Many chefs learned their craft on the job, and not in a college. They worked with craftsmen (and they were mostly men) who took them under their wings and taught them what they knew. Once they had learned all there was to learn there, they would go to another place to learn more or to take over a kitchen. Thomas Keller, one of the best chefs in the United States, began his career in a restaurant managed by his mother and continued his education in Europe where he worked at numerous well-known restaurants (Thomas Keller Restaurant Group, 2007). Joe Bastianich, restauranteur, winemaker, and now celebrity, did the same, after leaving behind a formal education (Bastianich, 2011). Today, culinary and food education are more popular, and more academic institutions have begun to offer degrees within food preparation, food science, and more recently food studies.

The cooking trade stood in sharp contrast to academe, which focused more on nourishing the mind. When food was discussed it was often in the form of agriculture studies, nutrition or food science.
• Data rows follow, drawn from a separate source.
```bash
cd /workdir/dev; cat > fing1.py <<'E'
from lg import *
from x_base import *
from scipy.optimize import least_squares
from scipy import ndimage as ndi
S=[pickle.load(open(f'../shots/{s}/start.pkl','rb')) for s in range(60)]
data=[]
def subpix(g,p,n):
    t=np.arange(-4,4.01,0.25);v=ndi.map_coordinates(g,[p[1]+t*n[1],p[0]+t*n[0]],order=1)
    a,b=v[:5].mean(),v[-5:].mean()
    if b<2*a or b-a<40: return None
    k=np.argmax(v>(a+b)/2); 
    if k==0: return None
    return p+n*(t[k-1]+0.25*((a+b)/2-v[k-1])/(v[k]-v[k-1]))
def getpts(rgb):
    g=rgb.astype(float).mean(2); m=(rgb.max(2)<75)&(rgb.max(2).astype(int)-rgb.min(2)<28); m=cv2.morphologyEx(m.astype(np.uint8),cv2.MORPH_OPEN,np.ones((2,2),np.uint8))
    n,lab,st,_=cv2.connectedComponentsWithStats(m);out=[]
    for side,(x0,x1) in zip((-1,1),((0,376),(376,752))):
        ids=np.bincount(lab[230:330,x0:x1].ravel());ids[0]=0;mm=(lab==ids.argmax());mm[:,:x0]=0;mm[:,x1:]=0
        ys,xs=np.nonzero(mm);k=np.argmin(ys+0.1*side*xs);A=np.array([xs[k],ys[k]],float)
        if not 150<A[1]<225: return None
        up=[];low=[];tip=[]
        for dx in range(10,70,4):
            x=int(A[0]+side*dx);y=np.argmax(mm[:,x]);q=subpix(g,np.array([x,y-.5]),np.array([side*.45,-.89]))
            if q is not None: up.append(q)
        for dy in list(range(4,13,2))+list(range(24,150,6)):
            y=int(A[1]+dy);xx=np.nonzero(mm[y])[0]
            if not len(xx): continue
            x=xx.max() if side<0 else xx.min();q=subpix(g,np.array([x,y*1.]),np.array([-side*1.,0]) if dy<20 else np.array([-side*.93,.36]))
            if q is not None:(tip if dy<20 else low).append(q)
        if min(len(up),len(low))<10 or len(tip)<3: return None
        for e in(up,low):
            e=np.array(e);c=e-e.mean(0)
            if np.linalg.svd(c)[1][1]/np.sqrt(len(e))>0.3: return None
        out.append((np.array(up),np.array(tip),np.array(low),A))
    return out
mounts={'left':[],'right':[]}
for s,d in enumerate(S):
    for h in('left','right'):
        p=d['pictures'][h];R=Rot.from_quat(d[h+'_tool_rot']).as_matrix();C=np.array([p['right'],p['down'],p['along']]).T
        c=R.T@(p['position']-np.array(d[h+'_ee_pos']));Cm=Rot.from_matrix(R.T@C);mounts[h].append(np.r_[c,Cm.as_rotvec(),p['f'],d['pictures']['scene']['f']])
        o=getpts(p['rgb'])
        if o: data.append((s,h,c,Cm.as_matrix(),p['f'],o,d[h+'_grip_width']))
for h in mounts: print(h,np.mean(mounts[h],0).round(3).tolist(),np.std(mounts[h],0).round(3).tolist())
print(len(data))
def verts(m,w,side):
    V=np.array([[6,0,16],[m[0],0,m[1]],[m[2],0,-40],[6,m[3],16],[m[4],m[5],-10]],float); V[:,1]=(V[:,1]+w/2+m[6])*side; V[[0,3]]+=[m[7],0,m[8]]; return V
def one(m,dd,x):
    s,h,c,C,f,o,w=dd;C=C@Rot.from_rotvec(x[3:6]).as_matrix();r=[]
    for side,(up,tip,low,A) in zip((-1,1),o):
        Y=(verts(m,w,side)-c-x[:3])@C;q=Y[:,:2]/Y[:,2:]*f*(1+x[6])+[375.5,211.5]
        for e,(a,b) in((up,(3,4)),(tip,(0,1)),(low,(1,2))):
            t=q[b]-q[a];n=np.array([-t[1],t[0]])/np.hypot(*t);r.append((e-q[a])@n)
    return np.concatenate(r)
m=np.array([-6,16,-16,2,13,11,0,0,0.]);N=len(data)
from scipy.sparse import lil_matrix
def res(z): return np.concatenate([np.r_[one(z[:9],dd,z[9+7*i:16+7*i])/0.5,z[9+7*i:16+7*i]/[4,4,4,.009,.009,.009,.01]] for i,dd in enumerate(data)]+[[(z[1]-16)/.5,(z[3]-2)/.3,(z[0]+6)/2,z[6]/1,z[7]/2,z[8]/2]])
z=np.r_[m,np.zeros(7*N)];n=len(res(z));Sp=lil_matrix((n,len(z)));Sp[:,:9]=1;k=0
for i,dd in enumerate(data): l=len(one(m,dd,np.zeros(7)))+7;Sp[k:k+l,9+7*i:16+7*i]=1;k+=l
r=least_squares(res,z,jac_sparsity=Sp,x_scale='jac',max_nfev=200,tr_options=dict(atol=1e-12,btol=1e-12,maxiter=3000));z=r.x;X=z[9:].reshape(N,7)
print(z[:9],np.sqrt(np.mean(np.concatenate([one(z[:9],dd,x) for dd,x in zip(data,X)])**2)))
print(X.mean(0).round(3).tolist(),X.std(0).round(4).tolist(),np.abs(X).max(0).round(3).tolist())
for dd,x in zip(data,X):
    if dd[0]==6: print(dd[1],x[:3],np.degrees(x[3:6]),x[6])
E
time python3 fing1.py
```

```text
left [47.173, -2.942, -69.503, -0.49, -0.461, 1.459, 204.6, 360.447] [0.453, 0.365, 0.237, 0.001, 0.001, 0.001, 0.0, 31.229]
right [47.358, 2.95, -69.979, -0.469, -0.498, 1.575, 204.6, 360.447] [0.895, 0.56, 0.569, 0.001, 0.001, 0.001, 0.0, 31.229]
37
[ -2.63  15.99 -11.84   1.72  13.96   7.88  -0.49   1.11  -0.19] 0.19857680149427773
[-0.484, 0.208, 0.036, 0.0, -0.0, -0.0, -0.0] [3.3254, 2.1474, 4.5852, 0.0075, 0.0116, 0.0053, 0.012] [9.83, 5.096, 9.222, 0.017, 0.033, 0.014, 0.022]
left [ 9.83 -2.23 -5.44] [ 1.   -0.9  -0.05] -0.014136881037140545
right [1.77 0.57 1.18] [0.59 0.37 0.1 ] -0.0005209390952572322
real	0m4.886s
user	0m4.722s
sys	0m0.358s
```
The food studies field has managed to convene academics with culinarians and restaurateurs and join forces to allow academics to study food and chefs and restaurant managers to study food with academic lenses.

With the professionalization of the foodservice and culinary field, the ongoing formalizing of Western culinary education, and the media attention and celebrity status brought upon chefs over the last few decades, opportunities exist for food scholars to work with aspiring and established chefs and foodservice operations.

Teaching food studies in a culinary program

Formal culinary education (differentiating from schools of home economics and culinary apprenticeship programs) in the US began with the inception of the Culinary Institute of America, which opened in 1946 in New Haven, CT, poised to take advantage of returning Second World War veterans using their GI bill tuition. Two women, Frances Roth and Katharine Angell, decided that to make great cooks, a great training program was needed and the school was meant to graduate the best cooks. In the 1970s they moved to Hyde Park, NY, to build a better-suited school on the former campus of a Jesuit novitate (Culinary Institute of America, 2011). Meanwhile, the 1950s saw an emergence of interest in food technology in the United States. Colleges such as Rutgers (Rutgers, 2007), UC Davis (UC Davis, 2011) and many others were founded or expanded within this time, with research done on the chemistry of food. Food technology, culinary arts, and hospitality management became more standard offerings, closely aligned with the food industry. All of these related to the preparation, service, and processing of foods.

In the early 1990s, the emergence Food Network served to glamorize the foodservice and culinary industries. Emeril Lagasse, Giada de Laurentis, Rachael Ray and others made professional cooking look like a fun profession. As chefs and restaurateurs became more glamorized by TV, customers began to expect to see the chef at the restaurant, maybe even meet them. The customer expectations grew and food became more of a subject of interest through over 60 shows and many bestselling cookbooks that followed (Mitchell, 2010). This spotlight on the profession of the chef further demanded that chefs be well-versed not only in cooking skills but the general picture of food and the food system and be comfortable articulating an informed opinion. The study and practice of food became more acceptable, and cooking more approachable. Since its creation, the Food Network has continued to grow in viewership (there is now a separate cooking channel), as has the study of food and the number of culinary arts and food studies programs in the United States and around the world (Mitchell, 2010).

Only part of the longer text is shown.